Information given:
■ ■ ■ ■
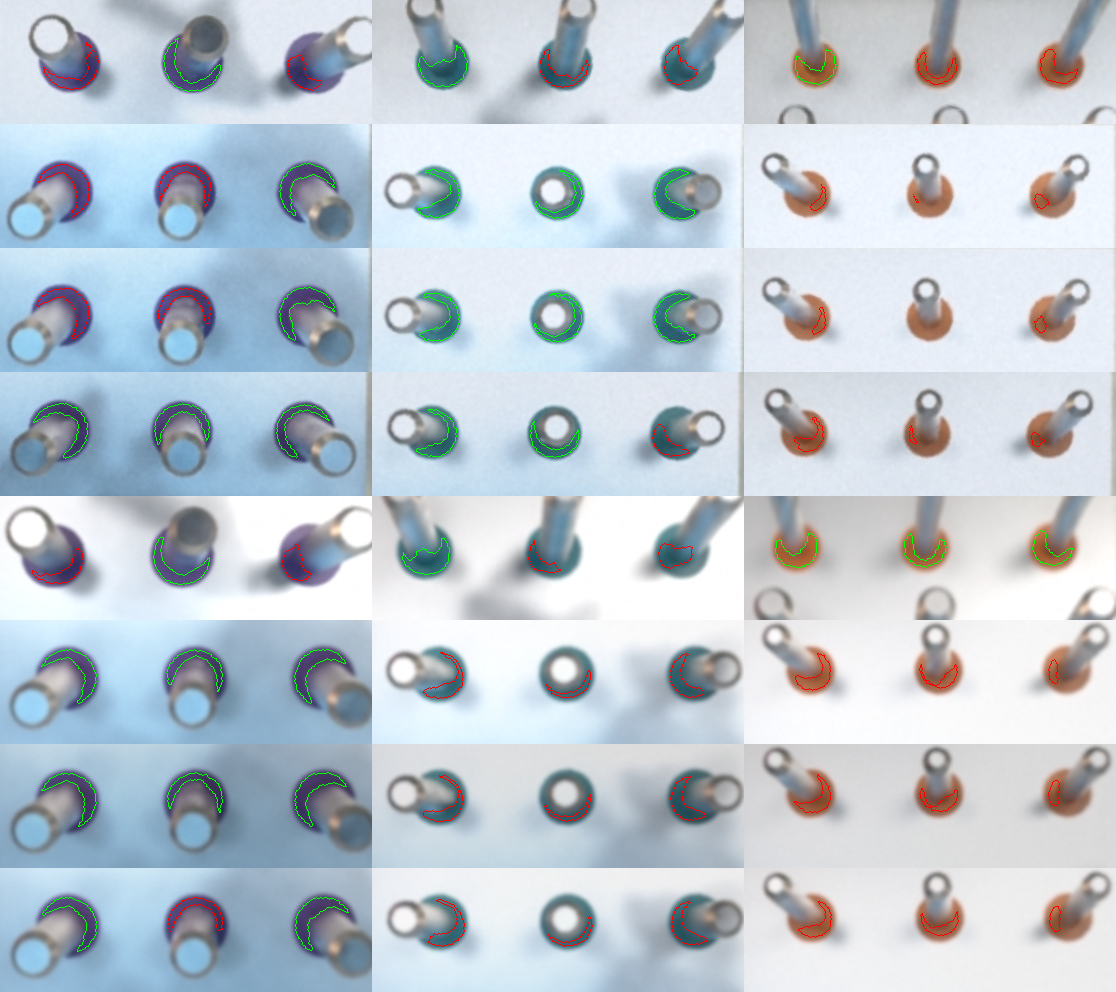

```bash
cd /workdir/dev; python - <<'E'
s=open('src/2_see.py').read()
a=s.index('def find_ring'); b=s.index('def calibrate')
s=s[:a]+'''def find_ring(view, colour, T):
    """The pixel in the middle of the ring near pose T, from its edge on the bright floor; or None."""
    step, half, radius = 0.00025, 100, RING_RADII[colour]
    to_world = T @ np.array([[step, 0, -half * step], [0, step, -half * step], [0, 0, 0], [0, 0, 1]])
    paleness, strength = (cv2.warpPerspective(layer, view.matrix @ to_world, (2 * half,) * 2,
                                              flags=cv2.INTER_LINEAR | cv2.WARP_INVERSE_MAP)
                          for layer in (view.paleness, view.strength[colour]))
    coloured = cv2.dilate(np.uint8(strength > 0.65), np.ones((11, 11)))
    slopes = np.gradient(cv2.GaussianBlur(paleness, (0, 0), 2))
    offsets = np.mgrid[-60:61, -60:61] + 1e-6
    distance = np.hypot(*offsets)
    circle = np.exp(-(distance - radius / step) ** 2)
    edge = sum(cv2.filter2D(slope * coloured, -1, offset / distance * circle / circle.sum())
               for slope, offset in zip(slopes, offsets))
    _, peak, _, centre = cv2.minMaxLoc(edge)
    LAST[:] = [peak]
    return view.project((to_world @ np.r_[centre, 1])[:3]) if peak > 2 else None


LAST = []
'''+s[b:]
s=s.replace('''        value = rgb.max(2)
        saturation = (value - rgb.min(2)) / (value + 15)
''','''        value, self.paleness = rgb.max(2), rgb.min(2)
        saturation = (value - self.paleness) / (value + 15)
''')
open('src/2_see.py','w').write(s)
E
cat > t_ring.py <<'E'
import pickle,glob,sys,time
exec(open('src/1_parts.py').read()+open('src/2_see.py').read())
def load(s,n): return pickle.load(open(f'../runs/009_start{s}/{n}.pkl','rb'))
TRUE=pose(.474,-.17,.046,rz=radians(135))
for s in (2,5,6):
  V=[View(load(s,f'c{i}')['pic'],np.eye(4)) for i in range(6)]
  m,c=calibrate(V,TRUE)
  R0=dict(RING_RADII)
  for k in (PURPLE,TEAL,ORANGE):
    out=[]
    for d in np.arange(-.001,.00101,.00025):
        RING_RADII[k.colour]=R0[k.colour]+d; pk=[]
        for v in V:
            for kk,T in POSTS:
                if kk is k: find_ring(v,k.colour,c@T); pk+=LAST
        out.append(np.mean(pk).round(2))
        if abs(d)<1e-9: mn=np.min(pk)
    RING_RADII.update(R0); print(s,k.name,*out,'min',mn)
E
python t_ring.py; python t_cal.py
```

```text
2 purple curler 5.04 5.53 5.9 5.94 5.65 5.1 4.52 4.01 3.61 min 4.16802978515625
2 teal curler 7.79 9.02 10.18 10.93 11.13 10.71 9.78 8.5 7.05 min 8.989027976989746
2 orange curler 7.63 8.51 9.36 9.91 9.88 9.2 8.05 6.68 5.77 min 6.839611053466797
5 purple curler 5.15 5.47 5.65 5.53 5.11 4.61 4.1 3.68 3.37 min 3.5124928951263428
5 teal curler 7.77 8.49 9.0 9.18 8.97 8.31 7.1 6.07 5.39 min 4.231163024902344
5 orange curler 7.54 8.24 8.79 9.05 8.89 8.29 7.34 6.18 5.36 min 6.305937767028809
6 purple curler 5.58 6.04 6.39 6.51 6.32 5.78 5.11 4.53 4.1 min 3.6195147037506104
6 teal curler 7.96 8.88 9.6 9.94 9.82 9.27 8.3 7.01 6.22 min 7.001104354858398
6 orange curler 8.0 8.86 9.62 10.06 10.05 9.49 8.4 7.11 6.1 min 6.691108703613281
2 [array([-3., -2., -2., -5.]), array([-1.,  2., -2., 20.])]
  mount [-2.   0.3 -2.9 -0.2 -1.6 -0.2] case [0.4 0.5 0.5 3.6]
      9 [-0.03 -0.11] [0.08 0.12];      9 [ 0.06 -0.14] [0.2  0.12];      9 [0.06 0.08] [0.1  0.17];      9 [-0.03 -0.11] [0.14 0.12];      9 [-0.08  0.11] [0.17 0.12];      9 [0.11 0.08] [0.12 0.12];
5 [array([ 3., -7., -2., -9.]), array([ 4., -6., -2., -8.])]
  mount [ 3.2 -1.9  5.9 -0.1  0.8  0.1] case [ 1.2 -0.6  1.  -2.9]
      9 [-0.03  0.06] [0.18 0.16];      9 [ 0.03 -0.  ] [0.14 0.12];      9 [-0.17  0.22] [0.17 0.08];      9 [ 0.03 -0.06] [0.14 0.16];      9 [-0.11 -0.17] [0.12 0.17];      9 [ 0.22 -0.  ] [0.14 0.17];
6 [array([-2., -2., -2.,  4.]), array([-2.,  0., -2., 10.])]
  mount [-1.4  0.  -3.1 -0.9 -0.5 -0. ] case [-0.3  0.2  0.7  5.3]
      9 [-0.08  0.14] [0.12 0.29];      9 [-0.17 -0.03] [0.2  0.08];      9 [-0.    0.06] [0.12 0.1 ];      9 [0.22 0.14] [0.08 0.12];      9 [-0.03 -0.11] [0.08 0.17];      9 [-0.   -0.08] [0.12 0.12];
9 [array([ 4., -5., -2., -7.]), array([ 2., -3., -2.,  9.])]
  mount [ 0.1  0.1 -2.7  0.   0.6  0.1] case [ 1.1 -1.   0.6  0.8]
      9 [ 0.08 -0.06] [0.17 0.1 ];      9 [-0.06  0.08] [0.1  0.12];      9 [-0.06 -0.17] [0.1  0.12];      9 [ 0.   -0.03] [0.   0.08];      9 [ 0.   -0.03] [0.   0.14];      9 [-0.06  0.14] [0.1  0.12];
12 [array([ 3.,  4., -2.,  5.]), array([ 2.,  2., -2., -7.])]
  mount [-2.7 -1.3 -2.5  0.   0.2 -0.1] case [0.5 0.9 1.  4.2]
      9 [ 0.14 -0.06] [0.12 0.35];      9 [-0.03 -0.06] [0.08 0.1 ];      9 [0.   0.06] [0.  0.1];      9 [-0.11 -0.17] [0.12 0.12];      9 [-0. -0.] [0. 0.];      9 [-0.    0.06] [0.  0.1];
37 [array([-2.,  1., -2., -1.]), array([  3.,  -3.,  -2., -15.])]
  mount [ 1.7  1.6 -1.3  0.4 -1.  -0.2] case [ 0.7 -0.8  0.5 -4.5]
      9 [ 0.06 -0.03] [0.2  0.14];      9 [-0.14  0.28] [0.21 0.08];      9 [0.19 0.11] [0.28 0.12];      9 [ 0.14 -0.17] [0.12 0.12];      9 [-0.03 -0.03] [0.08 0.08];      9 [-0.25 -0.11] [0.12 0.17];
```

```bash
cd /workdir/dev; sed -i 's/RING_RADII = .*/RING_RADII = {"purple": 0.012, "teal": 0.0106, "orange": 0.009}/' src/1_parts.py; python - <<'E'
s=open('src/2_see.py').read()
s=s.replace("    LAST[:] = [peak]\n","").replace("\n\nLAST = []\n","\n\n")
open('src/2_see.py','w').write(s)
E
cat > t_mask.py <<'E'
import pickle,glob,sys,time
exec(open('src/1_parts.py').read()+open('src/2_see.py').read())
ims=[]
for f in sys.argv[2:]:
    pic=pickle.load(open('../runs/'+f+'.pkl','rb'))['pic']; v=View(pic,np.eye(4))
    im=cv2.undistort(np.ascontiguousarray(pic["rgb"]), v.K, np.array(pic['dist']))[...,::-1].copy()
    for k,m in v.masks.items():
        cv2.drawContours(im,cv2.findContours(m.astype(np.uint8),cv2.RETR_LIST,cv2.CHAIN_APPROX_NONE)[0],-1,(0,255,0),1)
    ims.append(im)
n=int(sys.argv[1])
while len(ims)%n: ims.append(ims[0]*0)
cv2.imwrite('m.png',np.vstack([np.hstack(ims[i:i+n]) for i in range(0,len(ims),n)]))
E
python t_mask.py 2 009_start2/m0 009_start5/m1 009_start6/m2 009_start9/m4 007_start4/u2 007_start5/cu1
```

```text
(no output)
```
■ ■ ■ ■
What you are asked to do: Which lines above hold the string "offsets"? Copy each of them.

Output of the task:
    offsets = np.mgrid[-60:61, -60:61] + 1e-6
    distance = np.hypot(*offsets)
               for slope, offset in zip(slopes, offsets))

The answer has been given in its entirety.